Für zusätzlichen Zündstoff in der Stadt sorgte auch die Entscheidung der Regierung in Kiew, die Feierlichkeiten am 5. Juli stattfinden zu lassen, dem Geburtstag von Admiral Pawel Nachimow, dem legendären Verteidiger des russischen Sewastopol zu Zeiten des Krimkrieges Mitte des 19. Jahrhunderts. Außerdem beschloss die Marineführung die Installation der Tafel am Stadtrat vorbei. Die Proteste wurden deshalb von mehreren Abgeordneten angeführt.
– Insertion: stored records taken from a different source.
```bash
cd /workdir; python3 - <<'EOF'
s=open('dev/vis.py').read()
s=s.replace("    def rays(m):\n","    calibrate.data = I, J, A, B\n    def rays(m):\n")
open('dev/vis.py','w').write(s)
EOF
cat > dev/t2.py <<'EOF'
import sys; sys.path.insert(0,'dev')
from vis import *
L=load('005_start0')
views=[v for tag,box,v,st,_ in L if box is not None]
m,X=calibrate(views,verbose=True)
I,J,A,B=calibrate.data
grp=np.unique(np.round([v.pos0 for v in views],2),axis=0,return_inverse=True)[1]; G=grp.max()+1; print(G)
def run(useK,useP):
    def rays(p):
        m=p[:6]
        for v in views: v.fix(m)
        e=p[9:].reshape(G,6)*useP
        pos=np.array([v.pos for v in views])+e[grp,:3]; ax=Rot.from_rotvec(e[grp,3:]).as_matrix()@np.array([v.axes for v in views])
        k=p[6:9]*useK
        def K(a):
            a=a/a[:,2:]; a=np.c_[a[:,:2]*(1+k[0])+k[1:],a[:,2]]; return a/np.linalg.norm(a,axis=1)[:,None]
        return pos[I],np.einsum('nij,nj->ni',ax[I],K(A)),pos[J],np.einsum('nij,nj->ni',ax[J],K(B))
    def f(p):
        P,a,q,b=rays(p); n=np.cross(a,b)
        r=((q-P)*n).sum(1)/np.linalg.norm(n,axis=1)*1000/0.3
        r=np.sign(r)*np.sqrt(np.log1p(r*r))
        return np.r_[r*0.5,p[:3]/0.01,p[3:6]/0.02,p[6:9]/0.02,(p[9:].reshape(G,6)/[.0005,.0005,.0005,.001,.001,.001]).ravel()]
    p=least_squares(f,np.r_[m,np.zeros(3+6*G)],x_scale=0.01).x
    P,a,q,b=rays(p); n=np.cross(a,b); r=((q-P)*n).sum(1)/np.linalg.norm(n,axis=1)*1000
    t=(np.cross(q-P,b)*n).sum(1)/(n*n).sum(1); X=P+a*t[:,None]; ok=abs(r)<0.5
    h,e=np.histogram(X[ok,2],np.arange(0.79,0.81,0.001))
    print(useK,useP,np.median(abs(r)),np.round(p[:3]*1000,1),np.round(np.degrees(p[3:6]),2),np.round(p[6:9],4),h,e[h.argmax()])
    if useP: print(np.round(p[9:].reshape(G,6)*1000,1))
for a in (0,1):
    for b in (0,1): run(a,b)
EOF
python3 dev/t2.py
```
Die Aktion endete zwar mit einem klaren Sieg der Protestler. Mehr noch, die Ergebnisse waren für den ukrainischen Staat recht deprimierend. Dennoch waren die Auseinandersetzungen mit Polizei und Militär mit vielen Risiken verbunden. Am selben Tag wurden mehrere Teilnehmer festgenommen. Die Prozesse gegen insgesamt sieben Personen dauerten bis Ende Februar 2014. Beendet wurden sie erst wenige Wochen vor dem Austritt der Krim aus der Ukraine.

Die Ereignisse am 5. Juli 2008 zeigten eindrücklich, wie entschlossen die Einwohner der Hafenstadt mit Sonderstatus Sewastopol bereits vor dem Referendum am 16. März 2014 gegen die Ukrainisierung ihrer Stadt und der ganzen Halbinsel Krim kämpften. Angesichts der späteren geopolitischen Verschiebungen scheint der lokale Kampf um eine Gedenktafel ein durchaus wichtiges Stück Zeitgeschichte zu sein.